June 4, 2018 / by Ed Walker

 

Waiting

One of our dinner guests, a Parisian, discussing the politics of France, said something like “we feel like we are all waiting.” She explained that the economy is doing will by people with jobs, and the French safety net is strong enough to quell serious problems among the unemployed. But no one is inspired, and the various parties that have dominated French politics are moribund; they haven’t had a new idea in a long time. And so “we are waiting.” The conversation moved on, but that stuck with me. Waiting for what? I also feel like I’m waiting, at least for Trumpian Motion, that hurricane of corruption, lies and intentional cruelty, to subside. But that’s not what our guest was talking about, and it doesn’t explain my feelings either.

In context, I think the problem she described is a feeling of disgust for the French political parties. Francois Hollande, the previous president and a Socialist, was a profound disappointment and didn’t run for reelection. His successor finished a dismal fourth in the first round. The conservative, Francois Filon, was mired in a make-work scandal for his family and finished third. The two who survived to the second round were Marine Le Pen, the right-wing crazy, and Emmanuel Macron, a rich man who started his own party, La Republique En Marche (France On the March, shades of MAGA). Macron won in a landslide, and Le Pen’s party seems to have fallen to schism.

Macron is “business-friendly”, meaning neoliberalish in French terms. He has pushed reforms to the labor laws that are loathed by workers and the subject of massive resistance. Nobody except the rich thinks this will fix anything. The other parties seem irrelevant to our guest. That means there is little to look forward to on the part of the large French left. Something has to change, and she’s waiting.

I too think our party system is moribund. Neither legacy party commands 30% of the voters. The last election was a contest between a competent Democrat and a corrupt cruel liar. We don’t have majority rule here as they do in France, so the corrupt cruel liar was elected.

Oddly in a recent column in the New York Times, David Brooks seems to recognize that this is a problem, and argues for multi-member House districts and ranked-choice voting. Brooks thinks something needs to change, and so do I. We can’t go on like this. I mean that in a broader sense than Brooks, of course. I think we can’t keep going with a system that allows the minority to run the country, especially a racist minority, a misogynist minority, a fundamentalist minority, a cruel and stupid minority. Oops. I called them stupid. We aren’t supposed to call them stupid. It’s as bad as saying rat-fucker.

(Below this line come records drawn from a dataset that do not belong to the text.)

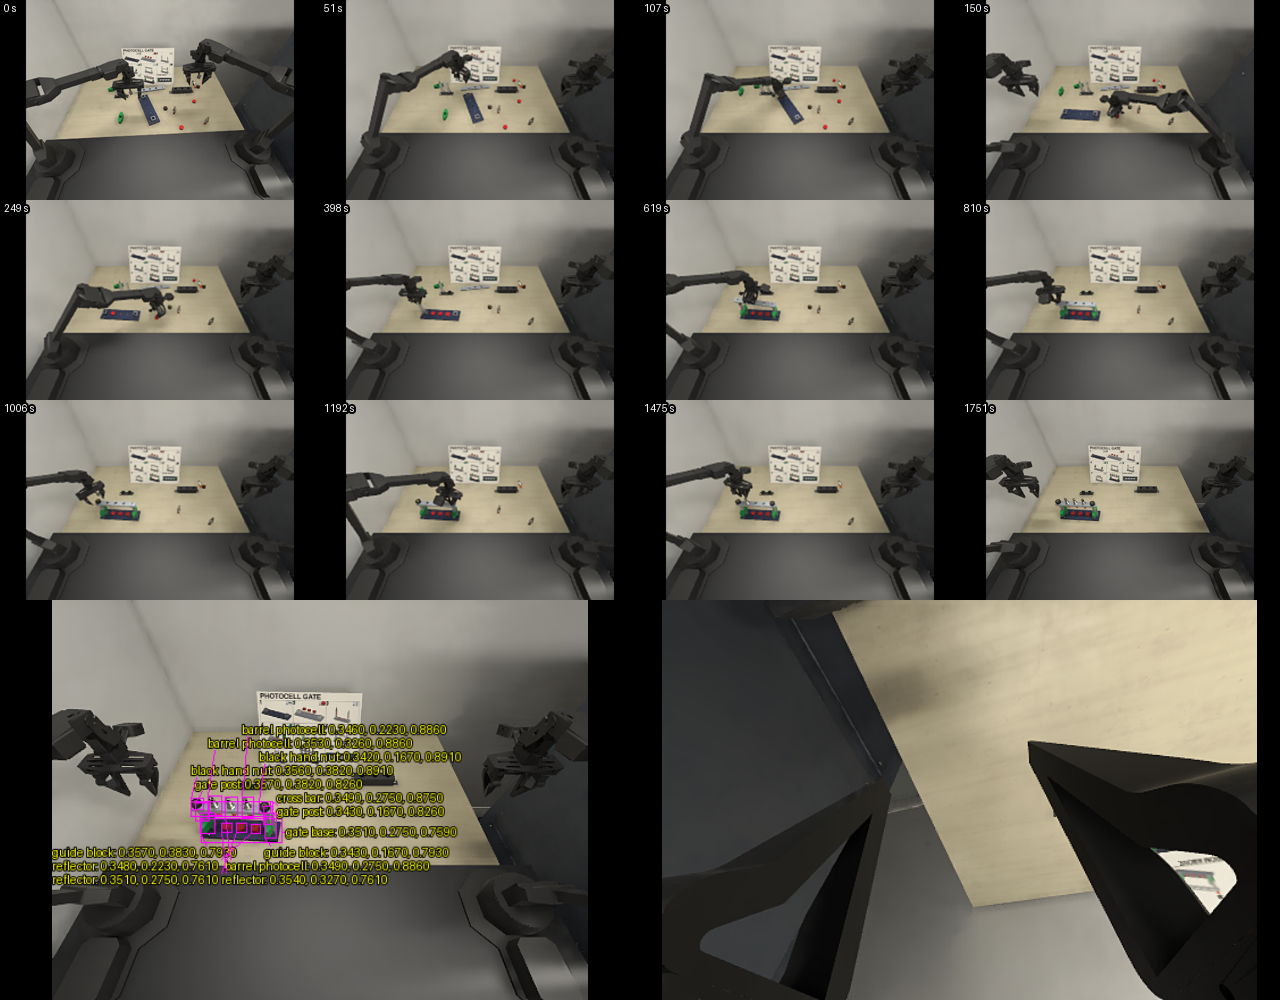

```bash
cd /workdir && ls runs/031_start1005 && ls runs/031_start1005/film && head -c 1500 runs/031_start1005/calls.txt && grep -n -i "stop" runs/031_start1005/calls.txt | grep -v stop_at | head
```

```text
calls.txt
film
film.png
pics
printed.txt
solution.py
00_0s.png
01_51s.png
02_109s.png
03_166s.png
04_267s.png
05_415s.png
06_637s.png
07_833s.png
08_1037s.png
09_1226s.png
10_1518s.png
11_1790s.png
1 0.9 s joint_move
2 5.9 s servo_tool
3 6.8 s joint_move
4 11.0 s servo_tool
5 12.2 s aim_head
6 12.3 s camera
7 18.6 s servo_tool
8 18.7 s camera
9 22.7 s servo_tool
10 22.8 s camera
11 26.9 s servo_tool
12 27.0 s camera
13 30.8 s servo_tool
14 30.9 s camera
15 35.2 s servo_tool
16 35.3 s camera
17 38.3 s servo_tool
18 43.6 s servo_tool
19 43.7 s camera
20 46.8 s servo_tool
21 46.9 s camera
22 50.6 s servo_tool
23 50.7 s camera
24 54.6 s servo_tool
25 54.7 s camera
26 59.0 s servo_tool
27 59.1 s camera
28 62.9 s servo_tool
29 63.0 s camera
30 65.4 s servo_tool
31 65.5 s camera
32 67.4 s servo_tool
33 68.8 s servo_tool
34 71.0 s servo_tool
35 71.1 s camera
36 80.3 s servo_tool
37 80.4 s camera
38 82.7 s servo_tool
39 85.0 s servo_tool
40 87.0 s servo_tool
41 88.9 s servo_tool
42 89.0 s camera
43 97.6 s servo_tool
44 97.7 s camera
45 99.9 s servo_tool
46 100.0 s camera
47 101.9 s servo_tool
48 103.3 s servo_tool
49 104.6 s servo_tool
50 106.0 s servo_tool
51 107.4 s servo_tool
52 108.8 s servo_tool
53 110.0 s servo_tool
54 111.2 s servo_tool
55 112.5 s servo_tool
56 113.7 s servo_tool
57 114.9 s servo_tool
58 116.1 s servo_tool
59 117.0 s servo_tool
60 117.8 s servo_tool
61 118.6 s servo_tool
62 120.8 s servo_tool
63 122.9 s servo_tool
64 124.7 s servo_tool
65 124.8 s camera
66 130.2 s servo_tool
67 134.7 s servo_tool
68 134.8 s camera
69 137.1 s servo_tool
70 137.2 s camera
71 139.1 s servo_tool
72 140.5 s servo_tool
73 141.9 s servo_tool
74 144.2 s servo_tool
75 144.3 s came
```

This is a huge problem. I’ll just address two parts of the Constitution that are problematic. One is our voting rules, the other our worship of private property. Aside from Republican skill at voter suppression gerrymandering and maybe worse, there are Constitutional provisions. Every state has two senators. The 22 smallest states have a total population less than California using Census Bureau estimates for 2017. They have 44 senators. Using the filibuster, it only takes 21 States to stop any legislation. Even without the filibuster, it takes 26 states to stop any legislation. The smallest 26 states have a population of about 57 million, less than the population of California and the New York metro area. Under winner take all rules, the minority can control the country with say 20 million voters, about 6% of the population. How many people in the US are like the people who turn out for Trump’s rallies?

Now consider the protection of property. One central feature of the Constitution is that it is designed to protect property rights. The most obvious parts relate to the protection of the interests of slavers, starting with the Three-Fifths Clause. Doubters should read this article. It also makes a broader point about protection of property, and says that the slavers had a disproportionate effect on US public policy in its early years. On this view, we have always been governed by a minority.

The Fifth Amendment is another obvious property protection: the Takings Clause bars governments from taking property without “just compensation”. All the rights of the slavers and the thinly populated states are protected by the provisions regarding amendments to the Constitution which make it possible for the tiny states and slave states to kill any amendment.

This love of property has become an obsession with Americans. “You Can’t Tell Me What To Do With My Property” should be the National Motto. One tiny bit of evidence of this is the ugliness of most US cities and towns, because people have no interest in the way their communities look if it means they can’t hang ugly signs and pave the countryside to build a Walgreen’s on every corner not occupied by a Taco Bell.

Another manifestation is the idea that taxation is theft as libertarians and not a few others say. Not that it really matters what people think, because Congress is afraid to tax anyone ever. In fact, historically Congress does what the filthy rich want and little else. Because, after all, protecting property is the point of the Constitution.

To top all that off, a large part of the population despises the libtards. No one knows how big that group is, because no one polls the question in that form. In recent polling, the percentage identifying as conservative is trending down while the percentage identifying as liberal is trending up, but the former leads the latter by 9%; moderates are also slipping down. At the end of 2017, conservatives and moderates were each at 35%, while liberals were at 26%. Of course, the operational definitions of all three groups have badly slipped to the right over the years. It doesn’t much matter right now, the conservatives can block any change.

Even if the Democrats start winning, which given their allegiance to neoliberalism is not a sure thing, the crazy right has made it clear that they will howl and throw feces at any action the Democrats might try and we have no reason to think the Democrats won’t cave and do the very least possible as they have done for decades.

So, here we are. Stuck. Interesting question: How long will the majority consent to be governed by the minority? Famous quote from Herb Stein: “If something can’t go on forever, it won’t.” I’m waiting to see how that happens.